Örneğin Bakü'de ECO toplantısında bölgesel pek çok projeyi hayata geçirmek için yoğun çaba sarfetti. Demiryolundan kara yoluna, enerjiden tarıma kadar pek çok projeyi masaya yatırdı. Daha doğrusu Başbakan Erdoğan ev ödevini iyi yaparak bu toplantılara katılıyor.
Bu arada basında kesinlikle konuşmayacakları yazıldığı halde İran Cumhurbaşkanı Ahmedinecad ile görüşüp Suriye'de kan dökülmesini durdurmak için ateşkes istedi.
Ardından ikili görüşmede Ahmedinecad'dan Türkiye'nin İran'dan aldığı doğalgaz fiyatını indirmesi talebinde bulundu. Ve İran Cumhurbaşkanı bu fiyat indirimi talebini inceleyeceğini söyledi.
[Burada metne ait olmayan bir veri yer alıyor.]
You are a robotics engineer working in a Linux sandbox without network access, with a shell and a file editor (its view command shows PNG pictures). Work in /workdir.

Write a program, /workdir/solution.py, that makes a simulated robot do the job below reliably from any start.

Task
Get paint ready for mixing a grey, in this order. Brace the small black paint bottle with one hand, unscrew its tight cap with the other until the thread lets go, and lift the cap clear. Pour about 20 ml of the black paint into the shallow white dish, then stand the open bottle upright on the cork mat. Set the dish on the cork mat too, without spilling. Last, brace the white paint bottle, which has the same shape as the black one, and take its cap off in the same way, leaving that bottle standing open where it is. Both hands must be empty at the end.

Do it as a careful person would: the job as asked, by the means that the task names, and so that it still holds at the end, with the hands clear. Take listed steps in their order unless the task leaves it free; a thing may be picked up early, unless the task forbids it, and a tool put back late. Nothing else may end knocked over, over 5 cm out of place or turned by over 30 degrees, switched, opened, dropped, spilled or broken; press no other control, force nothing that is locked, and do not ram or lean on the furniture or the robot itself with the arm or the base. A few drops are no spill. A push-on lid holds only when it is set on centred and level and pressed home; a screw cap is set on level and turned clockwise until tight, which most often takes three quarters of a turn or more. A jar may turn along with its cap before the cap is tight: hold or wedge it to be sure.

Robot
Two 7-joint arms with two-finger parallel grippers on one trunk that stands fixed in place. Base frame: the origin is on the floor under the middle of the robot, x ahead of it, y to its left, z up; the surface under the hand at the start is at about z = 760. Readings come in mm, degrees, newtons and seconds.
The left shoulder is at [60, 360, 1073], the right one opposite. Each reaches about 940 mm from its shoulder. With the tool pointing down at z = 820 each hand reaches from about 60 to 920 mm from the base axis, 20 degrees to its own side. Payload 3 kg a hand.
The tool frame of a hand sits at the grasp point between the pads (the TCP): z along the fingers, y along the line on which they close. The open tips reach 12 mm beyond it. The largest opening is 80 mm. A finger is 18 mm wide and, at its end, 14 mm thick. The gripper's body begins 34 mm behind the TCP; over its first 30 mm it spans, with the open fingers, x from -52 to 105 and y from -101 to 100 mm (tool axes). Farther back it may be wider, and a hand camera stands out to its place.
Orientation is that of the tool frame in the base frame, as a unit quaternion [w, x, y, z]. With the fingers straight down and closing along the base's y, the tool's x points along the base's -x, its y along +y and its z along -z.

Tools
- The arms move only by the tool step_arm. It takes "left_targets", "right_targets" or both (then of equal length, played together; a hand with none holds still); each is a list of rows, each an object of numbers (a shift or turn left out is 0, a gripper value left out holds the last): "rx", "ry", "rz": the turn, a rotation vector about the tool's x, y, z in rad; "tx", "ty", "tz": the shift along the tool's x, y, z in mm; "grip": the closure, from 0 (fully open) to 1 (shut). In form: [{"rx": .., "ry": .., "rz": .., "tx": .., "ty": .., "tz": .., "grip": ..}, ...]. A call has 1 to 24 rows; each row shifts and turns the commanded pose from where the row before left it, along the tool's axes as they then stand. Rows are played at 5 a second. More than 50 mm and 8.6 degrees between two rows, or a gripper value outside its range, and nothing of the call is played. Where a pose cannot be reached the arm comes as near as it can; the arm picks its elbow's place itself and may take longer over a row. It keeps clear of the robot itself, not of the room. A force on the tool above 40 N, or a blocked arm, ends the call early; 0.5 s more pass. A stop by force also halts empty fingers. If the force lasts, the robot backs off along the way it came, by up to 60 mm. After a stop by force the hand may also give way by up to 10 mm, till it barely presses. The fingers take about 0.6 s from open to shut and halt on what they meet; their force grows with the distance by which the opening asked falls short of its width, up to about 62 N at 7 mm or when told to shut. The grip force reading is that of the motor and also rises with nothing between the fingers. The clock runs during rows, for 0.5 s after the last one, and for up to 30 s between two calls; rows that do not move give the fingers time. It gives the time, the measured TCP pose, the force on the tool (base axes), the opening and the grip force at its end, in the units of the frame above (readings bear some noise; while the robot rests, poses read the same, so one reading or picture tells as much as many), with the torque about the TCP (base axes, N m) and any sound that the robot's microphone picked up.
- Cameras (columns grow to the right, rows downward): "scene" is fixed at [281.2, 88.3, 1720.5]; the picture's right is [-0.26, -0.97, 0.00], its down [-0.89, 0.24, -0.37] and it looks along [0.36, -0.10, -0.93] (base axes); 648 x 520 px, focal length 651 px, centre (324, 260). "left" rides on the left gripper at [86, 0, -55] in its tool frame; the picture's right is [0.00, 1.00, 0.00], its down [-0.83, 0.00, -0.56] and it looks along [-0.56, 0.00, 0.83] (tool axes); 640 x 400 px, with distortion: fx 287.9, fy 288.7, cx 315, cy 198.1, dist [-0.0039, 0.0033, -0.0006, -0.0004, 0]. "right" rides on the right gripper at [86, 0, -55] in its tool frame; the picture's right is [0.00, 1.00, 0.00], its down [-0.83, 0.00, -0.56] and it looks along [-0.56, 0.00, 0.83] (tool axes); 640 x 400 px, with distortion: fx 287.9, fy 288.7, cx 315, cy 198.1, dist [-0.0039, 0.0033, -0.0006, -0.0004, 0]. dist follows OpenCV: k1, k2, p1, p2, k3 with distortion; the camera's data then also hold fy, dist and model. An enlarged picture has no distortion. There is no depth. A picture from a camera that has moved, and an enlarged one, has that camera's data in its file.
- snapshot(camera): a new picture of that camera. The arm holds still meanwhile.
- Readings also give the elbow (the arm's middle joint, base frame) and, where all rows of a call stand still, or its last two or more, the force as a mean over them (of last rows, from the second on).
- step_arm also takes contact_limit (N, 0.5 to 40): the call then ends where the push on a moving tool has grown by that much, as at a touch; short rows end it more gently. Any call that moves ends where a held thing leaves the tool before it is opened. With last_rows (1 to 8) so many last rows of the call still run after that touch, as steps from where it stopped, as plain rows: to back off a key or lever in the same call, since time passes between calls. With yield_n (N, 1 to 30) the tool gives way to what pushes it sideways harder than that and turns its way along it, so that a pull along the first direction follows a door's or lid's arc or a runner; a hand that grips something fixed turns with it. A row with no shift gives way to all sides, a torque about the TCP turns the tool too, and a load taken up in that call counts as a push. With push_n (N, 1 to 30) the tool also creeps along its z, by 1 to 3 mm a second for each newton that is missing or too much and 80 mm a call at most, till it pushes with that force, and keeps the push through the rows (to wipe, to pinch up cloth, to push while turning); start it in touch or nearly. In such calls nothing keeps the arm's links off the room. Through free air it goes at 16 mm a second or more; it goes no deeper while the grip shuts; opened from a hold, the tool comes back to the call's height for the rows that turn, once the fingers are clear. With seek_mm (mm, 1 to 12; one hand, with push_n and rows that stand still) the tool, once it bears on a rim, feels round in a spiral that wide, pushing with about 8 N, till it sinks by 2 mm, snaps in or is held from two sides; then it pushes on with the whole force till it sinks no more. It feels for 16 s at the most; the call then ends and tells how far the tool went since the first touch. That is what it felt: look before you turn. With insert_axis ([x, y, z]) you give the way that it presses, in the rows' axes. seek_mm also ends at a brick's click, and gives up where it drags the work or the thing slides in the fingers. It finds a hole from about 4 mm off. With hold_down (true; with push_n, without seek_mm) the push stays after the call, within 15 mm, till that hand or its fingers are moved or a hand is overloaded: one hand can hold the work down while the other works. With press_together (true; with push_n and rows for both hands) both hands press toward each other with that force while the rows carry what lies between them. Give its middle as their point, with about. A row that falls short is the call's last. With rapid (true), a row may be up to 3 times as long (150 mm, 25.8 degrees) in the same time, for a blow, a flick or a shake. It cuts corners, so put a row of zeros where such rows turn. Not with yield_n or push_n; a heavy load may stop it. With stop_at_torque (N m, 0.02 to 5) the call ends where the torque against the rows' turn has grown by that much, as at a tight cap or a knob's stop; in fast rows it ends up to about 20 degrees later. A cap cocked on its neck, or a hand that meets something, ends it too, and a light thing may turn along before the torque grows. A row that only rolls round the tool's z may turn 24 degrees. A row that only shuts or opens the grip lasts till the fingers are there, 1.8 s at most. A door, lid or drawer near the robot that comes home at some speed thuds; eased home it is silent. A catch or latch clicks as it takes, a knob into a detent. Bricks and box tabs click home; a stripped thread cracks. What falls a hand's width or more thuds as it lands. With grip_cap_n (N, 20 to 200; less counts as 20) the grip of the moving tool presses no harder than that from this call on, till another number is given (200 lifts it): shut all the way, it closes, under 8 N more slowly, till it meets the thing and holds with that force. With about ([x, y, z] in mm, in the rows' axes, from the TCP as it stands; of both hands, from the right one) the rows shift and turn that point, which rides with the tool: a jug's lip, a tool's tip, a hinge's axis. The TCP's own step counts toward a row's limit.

Dikkat edilirse Erdoğan her dış temasında siyaset ve ekonomiyi birlikte masaya yatırıyor. Türkiye'nin siyasi ve ekonomik çıkarlarını birlikte ele alıyor.
Böylece barış yoluyla ekonomide istikrarı sürdüreceğini ve küresel fiyat hareketlerine uygun taleplerle ekonomide maliyetleri azaltıp üretimi artıracağını hesap ediyor.
İşte bu nedenle görüşmesine ihtimal verilmeyen siyasetçilerle beklenmedik görüşmeler yapıyor ve dış faktörlerden gelebilecek riskleri birden geriletiyor.
Yine Kürt sorununu çözmek için de kimsenin beklemediği anda barışçıl çözüm önerilerini siyasi risk alarak uyguluyor. Bakü dönüşü uçakta gazetecilere Oslo görüşmeleri nedeniyle kendisine şahinlerin yaptığı saldırılara güçlü bir biçimde karşı durduğunu göstererek, "Eğer kan dökülmesini durduracaksa hemen yarın MİT Başkanının İmralı'ya gönderirim" diyor. Böylece pek çok siyasetçinin siyasi ikbal endişesiyle korkup üstlenemeyeceği riskleri hemen üstlenebiliyor.
Dolayısıyla ekonomide iç faktörlerden gelebilecek riskleri en aza indiriyor.
Erdoğan'ın tabuları yıkmakta kararlı olduğunu da unutmadan belirtelim. Erdoğan sayıları 500 bini bulan er ve erbaşların oy kullanmasını askerlerin karşı olmalarına rağmen gündeme taşıyor ve bir tabuyu kırıyor. "Askeriyede görev yapan er ve erbaşlar, hatta askeri öğrenciler o görevde bulunmasalardı siyasi seçimlerde oy kullanacaklardı.
O halde bu görevlerini yaparlarken oy kullanamamaları demokrasiyi zedeler" görüşünü savunuyor. Ve subaylar ve astsubaylar oy kullandığına göre, onların da kullanması gerektiğini ileri sürüyor. Yine diğer siyasi partilerin karşı çıkmasına rağmen 18 yaşını seçilme yaşı olarak savunuyor. "18 yaş konusunun ekonomiyle ne ilgisi var?" diyebilirsiniz. Ekonomiyle şöyle ilgisi var. Her şeyden önce siyasete katılma tabanı genişleyince ülke ekonomisinde köylerden şehirlere kadar yeni bir canlanma ortaya çıkıyor.
Seçilme yaşının 18'e indirilmesi pek çok gencin fikirlerini yasal düzeyde gerçekleştirmesine yeni bir kanal açıyor. Siyasete katılım tabanının genişlemesi toplumsal kararlara katılımın yaygınlaşmasını sağlarken ekonomik ilişkileri de çoğaltıyor. Böylece ekonomide atıl kaynaklar harekete geçiyor ve istihdam artıyor.
Kısacası Erdoğan, siyasete katılımı artırarak, toplumun refahında payı olabileceğine inananların sayısını çoğaltmak istiyor. Bu arada fakirlere ucuz konut sağlayarak, kentsel dönüşümle depreme dayanıklı yapıları ortaya çıkartarak, orman arazilerinin devri yoluyla mülkiyeti tabana yayarak İngiliz İşçi Partisi'nin tasarladığı paydaş toplumun bir benzerini Türkiye'de gerçekleştirmeye çalışıyor.